With winter is in full swing and spring slowly approaching, many gardeners are wondering what types of plants and flowers bloom during the chillier seasons.
Winter’s dreary and colorless tone can make many gardens and homes look gray and dull. But there are beautiful plants and flowers that thrive in the cold and can give you that oomph of much needed color to your backyard. Here are just a couple flower and plant suggestions to liven up your landscape. Kerry Smith, an Alabama Cooperative Extension System specialist, gives some insight on the different types of plants and flowers below.
She said that there are both cold hardy annuals which only live for a single season and longer lived perennials that are good choices for winter color.
Pansies (Viola x )
The pansy is a “staple” flower that blooms in the cold. The pansy comes in a large variation of colors and generally grows approximately 6 inches to 9 inches tall. “It is a low, mounding type plant and grows in full sun to partial shade,” Smith explained. Pansies can be used to line sidewalks or other pathways because of the size and shape they grow. Pansies are ideal because they tend to bloom for extended periods, adding long-lasting color to your garden.
Snapdragons (Antirrhinum majus)
Snapdragons are vertical-growing plants that tend to bloom in dense bunches all the way up the stalk . They come in a variety of bright and light colors and are commonly paired with pansies. Snapdragons require consistent moisture and full sun to grow their best.
“While you can plant them in the winter, they actually perform even better if you plant them in the fall. This allows for better root growth and then a bigger show of flowers,” Smith said.
Snapdragons grow from 1-3 feet tall.
English Daisy (Bellis perennis)
This flower grows close to the ground and reaches about 6 inches tall. Though it is considered an annual in the Deep South, the English Daisy can perennialize in colder regions. Colors come in pink, orange, white and yellow. English daisies should be watered often and grows best in full or partial sun.
Sweet Alyssum (Lobularia hybrids)
An annual flower that grow approximately 12 inches, it is used primarily to line beds and sidewalks. These flowers come in white, lavender or pink. Sweet alyssum is best grown in full sun or partial sun. “Sweet” is in their name because of their soft fragrance that catches your attention.
Honeywort (Cerinthe major)
With deep blue and purple flowers, honeywort is a great flower to spruce up a garden. This unusual and rare plant grows up to 3 feet in length and width and should be planted in full sun, or with a little shade.
Sweet Peas (Lathyrus odoratus)
Sweet peas look good and smell good. As its name implies the flowers have a sweet smell. This is an annual vine that can grow on a trellis or other upward-directing support. Sweet peas come in a variety of flower colors ranging from hot pink to deep blues and purples making it another colorful flower to add to your winter garden.
Perennials are plants that persist for many growing seasons. Generally the top portion of the plant dies back and regrows the following year from the same root system . There are good perennial choices for the winter garden. Here are some good choices for the winter garden.
Hardy Cyclamen (Cyclamen coum)
“This is another beautiful, low-maintenance winter flower that in addition to varying flower shades of pink, it also has foliage interest because of its dappled, silver color,” Smith said. They bloom usually in the fall or spring, depending on the species, but can be planted in the winter as well to brighten up a garden. Hardy cyclamens spread across the ground creating a “carpet in the leaf litter” as she described the plant. They grow in part shade.
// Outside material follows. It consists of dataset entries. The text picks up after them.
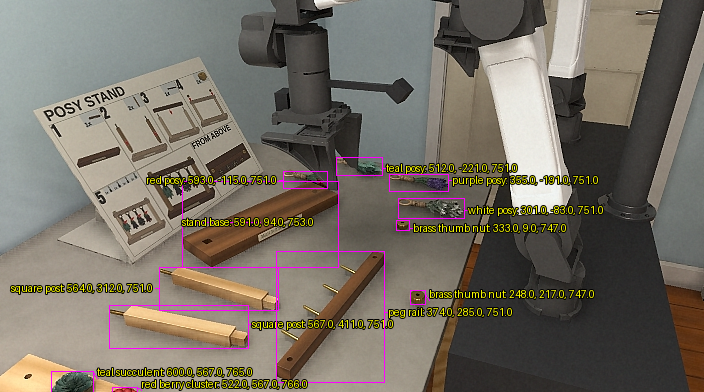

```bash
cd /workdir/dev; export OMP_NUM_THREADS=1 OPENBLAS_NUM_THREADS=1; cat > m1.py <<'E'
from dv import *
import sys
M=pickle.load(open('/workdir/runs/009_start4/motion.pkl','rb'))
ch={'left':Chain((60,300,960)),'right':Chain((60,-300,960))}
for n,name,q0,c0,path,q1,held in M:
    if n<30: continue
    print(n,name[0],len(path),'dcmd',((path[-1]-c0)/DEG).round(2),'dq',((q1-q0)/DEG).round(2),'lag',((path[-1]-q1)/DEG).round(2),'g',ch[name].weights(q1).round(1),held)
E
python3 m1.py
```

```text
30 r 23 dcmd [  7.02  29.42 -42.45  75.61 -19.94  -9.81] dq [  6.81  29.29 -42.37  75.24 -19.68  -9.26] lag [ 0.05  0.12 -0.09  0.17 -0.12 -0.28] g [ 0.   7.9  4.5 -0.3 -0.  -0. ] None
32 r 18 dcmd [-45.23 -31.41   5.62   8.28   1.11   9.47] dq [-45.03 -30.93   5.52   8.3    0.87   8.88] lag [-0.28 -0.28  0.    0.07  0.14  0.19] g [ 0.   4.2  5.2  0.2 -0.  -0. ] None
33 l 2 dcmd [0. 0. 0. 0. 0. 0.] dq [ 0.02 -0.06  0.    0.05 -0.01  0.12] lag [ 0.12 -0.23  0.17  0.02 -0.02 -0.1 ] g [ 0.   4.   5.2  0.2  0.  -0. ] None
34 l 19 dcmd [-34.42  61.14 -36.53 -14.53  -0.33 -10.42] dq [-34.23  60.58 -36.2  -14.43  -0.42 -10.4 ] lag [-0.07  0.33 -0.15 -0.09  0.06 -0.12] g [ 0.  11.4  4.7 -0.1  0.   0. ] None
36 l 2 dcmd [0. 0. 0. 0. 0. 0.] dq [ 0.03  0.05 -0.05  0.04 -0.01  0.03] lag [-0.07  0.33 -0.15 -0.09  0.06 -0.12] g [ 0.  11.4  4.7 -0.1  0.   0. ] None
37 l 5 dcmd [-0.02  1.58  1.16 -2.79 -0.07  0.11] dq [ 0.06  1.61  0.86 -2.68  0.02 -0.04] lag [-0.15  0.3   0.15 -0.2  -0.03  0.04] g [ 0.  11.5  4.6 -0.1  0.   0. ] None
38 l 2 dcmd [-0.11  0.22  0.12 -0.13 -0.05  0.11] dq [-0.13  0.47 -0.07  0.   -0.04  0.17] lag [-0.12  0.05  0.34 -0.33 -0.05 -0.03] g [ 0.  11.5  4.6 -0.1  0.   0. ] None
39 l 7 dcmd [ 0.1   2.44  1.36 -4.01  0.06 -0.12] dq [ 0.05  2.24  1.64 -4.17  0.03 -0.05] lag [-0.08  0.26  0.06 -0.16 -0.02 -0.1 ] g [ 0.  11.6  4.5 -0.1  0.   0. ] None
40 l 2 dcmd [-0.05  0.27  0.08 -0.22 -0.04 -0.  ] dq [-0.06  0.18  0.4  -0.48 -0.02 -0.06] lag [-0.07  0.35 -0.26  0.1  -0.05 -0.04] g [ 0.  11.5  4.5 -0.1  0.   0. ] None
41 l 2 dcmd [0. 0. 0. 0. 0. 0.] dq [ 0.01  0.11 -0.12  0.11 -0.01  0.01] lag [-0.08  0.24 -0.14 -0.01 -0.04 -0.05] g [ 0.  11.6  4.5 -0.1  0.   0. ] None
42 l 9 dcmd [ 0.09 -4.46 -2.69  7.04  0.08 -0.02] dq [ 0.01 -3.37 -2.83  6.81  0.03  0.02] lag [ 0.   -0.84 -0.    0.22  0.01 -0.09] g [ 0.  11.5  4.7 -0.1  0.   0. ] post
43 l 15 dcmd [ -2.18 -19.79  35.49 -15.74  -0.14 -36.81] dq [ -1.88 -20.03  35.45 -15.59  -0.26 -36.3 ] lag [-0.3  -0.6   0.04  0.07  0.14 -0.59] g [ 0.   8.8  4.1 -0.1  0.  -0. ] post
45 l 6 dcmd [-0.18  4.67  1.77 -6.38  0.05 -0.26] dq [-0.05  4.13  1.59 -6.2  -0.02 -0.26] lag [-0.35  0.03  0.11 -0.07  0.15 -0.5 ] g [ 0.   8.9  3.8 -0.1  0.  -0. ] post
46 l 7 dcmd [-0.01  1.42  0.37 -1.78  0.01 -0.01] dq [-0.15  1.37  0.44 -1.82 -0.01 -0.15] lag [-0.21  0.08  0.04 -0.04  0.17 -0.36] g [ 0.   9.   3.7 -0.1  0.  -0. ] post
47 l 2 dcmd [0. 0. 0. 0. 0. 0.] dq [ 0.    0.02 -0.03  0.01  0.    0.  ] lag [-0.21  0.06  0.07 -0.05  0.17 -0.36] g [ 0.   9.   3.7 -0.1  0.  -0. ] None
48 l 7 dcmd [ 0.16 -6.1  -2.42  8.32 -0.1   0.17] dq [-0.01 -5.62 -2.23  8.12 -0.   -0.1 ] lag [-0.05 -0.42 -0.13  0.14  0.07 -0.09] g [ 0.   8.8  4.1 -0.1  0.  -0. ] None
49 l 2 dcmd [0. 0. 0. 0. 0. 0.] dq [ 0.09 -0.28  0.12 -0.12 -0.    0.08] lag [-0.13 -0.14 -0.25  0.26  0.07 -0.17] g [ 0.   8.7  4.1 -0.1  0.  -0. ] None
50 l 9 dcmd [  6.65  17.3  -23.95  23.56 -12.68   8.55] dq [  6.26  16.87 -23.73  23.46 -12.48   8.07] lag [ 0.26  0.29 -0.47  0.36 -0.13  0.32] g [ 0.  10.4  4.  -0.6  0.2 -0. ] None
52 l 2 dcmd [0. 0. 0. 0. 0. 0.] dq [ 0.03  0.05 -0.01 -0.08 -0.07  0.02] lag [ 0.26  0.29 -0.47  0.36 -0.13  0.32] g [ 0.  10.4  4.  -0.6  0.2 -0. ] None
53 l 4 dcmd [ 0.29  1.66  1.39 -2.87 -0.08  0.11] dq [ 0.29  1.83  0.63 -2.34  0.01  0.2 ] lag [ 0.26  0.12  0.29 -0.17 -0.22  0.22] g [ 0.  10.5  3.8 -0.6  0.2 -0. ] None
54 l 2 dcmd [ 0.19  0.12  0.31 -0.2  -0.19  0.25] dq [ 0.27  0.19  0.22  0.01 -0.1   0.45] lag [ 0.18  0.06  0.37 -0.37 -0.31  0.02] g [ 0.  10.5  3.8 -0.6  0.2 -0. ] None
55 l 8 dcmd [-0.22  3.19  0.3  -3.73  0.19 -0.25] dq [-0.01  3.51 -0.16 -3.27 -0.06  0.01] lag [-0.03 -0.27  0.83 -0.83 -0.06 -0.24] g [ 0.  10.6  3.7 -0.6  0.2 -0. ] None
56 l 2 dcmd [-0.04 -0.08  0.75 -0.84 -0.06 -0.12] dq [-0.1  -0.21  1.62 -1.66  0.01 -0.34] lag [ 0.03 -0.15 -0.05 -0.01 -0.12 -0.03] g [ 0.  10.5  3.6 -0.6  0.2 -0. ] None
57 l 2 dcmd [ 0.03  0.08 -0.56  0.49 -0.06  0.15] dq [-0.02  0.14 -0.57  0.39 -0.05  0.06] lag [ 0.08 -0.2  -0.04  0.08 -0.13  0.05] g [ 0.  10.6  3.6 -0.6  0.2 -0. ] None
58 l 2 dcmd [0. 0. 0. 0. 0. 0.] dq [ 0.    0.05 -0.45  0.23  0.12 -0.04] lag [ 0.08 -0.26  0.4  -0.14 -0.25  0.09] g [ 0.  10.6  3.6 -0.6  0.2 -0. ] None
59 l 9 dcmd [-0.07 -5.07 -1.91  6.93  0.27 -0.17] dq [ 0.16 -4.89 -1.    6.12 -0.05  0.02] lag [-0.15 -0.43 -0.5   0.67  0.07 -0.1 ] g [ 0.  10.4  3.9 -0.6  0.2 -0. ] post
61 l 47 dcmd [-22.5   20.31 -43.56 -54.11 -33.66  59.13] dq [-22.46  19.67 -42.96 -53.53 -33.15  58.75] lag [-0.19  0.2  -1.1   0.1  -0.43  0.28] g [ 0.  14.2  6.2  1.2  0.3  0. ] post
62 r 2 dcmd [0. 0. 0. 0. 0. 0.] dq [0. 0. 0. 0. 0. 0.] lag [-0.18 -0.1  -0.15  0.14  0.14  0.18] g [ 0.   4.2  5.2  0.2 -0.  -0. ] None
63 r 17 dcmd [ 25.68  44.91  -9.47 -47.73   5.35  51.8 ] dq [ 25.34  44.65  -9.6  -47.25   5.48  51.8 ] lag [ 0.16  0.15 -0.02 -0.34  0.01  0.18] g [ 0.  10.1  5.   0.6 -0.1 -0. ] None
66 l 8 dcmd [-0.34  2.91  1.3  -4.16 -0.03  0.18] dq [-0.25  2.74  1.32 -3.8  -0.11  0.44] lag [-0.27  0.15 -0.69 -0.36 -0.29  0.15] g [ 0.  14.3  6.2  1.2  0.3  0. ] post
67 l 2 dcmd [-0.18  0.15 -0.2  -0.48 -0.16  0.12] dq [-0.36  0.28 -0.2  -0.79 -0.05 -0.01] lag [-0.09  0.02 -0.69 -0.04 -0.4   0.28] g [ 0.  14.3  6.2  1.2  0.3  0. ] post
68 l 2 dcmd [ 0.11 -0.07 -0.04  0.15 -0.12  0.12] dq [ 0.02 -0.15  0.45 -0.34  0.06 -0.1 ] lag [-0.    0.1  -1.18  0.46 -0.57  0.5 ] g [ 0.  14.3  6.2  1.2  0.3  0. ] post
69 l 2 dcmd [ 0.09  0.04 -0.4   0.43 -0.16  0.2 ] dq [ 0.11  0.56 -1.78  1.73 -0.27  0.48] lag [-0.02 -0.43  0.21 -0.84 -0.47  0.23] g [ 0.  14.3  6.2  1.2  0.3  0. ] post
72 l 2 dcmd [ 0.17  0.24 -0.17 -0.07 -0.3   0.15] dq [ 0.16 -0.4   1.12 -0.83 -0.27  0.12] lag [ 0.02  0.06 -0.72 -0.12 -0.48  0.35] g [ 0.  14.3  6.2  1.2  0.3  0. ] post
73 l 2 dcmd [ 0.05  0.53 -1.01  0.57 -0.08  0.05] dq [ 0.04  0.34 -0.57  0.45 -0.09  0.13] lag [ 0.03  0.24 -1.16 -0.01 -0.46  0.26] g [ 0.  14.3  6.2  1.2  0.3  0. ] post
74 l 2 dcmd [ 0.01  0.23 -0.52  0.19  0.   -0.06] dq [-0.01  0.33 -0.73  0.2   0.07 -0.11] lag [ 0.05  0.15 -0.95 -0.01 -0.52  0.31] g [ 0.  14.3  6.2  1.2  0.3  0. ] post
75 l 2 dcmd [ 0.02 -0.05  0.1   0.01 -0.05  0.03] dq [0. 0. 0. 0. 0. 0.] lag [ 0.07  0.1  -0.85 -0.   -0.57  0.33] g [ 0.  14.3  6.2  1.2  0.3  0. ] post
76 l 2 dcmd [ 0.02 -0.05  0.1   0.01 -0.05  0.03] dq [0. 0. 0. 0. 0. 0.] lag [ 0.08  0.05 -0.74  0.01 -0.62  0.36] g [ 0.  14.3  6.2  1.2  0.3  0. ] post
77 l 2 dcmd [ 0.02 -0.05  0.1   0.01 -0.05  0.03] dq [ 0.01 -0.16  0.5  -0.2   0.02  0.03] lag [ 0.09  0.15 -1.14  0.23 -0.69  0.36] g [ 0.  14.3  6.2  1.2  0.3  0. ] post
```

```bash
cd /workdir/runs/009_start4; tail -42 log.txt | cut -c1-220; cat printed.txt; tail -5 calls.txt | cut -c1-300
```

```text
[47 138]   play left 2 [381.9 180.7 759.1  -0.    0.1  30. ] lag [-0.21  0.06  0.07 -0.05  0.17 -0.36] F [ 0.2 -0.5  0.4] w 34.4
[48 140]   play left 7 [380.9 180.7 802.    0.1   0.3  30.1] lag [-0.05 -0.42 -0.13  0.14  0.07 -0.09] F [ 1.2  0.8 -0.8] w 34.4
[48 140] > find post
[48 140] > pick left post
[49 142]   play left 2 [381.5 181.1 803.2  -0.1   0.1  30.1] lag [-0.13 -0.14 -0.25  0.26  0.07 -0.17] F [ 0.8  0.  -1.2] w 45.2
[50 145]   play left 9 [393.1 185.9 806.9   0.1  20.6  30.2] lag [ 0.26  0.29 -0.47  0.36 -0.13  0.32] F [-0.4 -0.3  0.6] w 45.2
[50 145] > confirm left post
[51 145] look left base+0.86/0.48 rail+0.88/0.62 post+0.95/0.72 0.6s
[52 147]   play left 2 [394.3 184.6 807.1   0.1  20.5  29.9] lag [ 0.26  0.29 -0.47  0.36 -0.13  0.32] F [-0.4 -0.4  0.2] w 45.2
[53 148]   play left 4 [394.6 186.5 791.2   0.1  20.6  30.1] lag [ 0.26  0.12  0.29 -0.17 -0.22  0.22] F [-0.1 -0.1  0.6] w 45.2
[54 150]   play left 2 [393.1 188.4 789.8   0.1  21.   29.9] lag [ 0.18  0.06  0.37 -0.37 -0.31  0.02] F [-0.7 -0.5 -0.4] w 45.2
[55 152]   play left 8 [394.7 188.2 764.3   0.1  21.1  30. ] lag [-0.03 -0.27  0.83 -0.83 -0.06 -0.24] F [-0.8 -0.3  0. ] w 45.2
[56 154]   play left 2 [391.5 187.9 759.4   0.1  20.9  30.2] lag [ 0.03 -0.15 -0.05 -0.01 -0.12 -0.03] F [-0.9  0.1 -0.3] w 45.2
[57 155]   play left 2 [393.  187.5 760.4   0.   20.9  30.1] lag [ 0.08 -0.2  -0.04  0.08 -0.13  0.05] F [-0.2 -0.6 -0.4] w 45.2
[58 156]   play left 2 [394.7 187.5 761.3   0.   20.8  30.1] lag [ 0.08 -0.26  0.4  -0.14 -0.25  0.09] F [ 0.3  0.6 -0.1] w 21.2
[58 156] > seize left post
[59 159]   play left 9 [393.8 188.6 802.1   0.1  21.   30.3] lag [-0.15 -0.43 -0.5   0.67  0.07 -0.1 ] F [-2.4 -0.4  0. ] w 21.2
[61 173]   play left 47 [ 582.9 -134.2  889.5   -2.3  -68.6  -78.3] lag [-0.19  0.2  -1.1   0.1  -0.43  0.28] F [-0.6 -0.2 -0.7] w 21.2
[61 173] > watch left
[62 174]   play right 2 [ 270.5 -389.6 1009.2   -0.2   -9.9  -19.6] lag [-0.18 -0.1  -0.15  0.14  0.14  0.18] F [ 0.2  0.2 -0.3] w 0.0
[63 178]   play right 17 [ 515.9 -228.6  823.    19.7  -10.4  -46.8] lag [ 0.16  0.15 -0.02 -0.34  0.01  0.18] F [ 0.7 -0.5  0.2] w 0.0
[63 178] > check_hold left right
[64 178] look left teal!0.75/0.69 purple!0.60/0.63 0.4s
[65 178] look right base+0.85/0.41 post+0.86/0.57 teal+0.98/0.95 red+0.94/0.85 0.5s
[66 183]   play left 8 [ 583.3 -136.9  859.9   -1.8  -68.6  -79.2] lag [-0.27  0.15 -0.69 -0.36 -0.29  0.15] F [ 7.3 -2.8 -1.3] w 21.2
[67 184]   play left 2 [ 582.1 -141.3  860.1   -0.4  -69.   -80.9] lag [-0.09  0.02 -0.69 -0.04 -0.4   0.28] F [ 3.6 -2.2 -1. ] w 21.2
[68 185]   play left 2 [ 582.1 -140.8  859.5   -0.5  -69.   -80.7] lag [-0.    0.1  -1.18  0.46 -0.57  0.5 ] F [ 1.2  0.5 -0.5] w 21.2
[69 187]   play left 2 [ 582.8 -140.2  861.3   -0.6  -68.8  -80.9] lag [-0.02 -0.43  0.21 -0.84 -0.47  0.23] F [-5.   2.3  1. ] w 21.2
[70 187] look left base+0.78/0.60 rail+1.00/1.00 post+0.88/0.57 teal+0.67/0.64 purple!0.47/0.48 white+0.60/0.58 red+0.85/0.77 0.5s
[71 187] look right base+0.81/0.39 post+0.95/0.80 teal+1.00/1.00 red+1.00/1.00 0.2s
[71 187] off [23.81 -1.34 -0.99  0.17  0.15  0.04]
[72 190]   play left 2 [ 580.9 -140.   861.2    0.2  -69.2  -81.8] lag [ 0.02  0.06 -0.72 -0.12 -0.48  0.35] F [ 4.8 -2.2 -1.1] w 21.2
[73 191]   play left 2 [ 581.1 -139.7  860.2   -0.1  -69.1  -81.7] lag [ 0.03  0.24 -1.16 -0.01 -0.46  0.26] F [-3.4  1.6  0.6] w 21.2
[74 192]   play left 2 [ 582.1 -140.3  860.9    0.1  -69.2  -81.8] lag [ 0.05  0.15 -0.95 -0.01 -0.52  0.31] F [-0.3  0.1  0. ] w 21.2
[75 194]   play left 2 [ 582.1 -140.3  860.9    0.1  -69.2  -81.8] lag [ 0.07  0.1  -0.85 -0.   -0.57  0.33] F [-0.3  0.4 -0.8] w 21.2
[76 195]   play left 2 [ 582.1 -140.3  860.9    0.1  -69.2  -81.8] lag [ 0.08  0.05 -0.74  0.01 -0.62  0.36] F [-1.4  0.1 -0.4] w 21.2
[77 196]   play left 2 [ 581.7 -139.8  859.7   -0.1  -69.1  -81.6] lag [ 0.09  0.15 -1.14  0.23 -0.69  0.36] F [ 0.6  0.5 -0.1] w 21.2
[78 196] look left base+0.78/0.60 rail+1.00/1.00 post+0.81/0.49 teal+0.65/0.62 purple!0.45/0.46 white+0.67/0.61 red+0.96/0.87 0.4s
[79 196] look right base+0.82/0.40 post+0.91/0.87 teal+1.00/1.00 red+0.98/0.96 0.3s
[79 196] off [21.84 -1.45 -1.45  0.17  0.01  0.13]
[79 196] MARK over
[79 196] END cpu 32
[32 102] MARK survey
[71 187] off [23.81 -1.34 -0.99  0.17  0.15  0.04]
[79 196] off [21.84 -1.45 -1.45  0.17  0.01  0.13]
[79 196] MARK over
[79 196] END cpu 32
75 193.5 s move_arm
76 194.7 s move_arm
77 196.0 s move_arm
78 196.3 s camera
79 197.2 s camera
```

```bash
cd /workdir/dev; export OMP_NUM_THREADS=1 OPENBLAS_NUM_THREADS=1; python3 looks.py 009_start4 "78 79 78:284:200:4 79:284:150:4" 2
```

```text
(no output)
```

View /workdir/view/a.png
And a plus for growing these flowers is that they have a special quality that repels deer from eating them.
After the initial planting, bulbs are low maintenance and can return for many years. Bulbs can create lots of color and are perfect for late winter and early spring. Many bulbs are deer resistant as well. Some bulb suggestions are:
Tips for preparing your flower bed for winter gardening
When getting ready to make room for your winter flowers and provide adequate living situations for your perennials, some tidying up needs to happen. Make sure you clean your garden of all old, dead and blackened annuals so they will not run the risk of spreading diseases or insect eggs to your new plants.
Once rid of old and dead leftovers, spread a new level of rich mulch over your garden to protect your plants and soil during the cold months. “Adding compost to the existing soil and gently mixing in where space allows and dividing overgrown perennials gives you more to spread around,” Smith advised.
Remember to keep adequate drainage for both annuals and perennials that live in beds. Roots do not do well with continuous water around them. Smith suggests an idea to create good drainage. “Before planting build a slightly raised, or mound bed area by adding compost or chipped leaves from your yard.